I have been charged by several high authorities recently with exaggeration. I invite those authorities to weigh the evidence carefully and impartially. There is no need to exaggerate the range and extent of this problem; but it will be useful to recognise the truth, as ugly as it is. Unless we have a correct diagnosis it is useless to prescribe remedies. Our agriculture goes backward, and our chief manufacturing industries barely mark time.
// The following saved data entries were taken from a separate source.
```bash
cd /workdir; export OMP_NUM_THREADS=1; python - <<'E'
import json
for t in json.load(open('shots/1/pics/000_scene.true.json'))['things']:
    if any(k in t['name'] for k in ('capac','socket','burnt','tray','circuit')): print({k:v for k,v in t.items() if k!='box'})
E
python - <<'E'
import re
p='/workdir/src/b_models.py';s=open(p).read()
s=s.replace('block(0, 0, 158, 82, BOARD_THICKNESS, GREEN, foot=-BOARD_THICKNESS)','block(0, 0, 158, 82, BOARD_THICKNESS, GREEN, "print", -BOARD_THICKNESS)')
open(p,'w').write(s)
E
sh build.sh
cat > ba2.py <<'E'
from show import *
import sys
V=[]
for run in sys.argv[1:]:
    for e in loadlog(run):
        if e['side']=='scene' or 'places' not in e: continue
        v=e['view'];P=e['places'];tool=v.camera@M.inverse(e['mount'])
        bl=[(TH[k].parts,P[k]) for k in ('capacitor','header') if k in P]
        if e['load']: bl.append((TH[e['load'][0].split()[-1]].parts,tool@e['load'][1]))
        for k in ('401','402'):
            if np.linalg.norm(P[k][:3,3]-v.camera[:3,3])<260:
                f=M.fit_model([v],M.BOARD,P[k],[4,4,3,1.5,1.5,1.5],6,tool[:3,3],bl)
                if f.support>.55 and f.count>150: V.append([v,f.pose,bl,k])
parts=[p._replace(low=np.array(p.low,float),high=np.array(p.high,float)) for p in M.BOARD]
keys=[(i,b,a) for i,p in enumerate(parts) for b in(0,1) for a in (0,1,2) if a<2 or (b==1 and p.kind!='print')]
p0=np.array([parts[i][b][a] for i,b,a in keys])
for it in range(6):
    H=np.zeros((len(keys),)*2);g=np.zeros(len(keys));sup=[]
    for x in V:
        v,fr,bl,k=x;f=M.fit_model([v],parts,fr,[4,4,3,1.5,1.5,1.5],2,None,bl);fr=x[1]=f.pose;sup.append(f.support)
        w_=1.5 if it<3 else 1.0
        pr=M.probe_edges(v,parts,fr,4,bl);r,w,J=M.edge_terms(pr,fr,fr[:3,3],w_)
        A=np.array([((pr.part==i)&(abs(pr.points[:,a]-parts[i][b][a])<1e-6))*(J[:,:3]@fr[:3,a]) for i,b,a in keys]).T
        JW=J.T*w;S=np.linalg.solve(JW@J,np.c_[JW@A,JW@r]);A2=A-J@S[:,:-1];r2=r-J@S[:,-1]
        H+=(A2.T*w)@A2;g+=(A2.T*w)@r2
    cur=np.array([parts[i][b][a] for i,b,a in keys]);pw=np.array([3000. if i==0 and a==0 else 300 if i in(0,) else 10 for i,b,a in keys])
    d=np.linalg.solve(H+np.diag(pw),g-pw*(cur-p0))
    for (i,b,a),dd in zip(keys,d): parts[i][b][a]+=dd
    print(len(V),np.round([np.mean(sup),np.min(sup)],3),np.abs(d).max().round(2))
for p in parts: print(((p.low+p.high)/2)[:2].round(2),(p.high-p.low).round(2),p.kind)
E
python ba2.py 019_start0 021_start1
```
In the last census period alone the number of our farmers and farm labourers and servants decreased by 220,000-22,000 a year; and the number of our textile operatives decreased by nearly 100,000. In those ten years, despite growth of population and demand, not only did our

agriculturists decline by 220,000, but our workers engaged in the manufacture of silk decreased by 15,000, of cotton by 19,000, of linen by 21,000, and of wool by 42,000-total loss in agriculture and textiles, 317,000.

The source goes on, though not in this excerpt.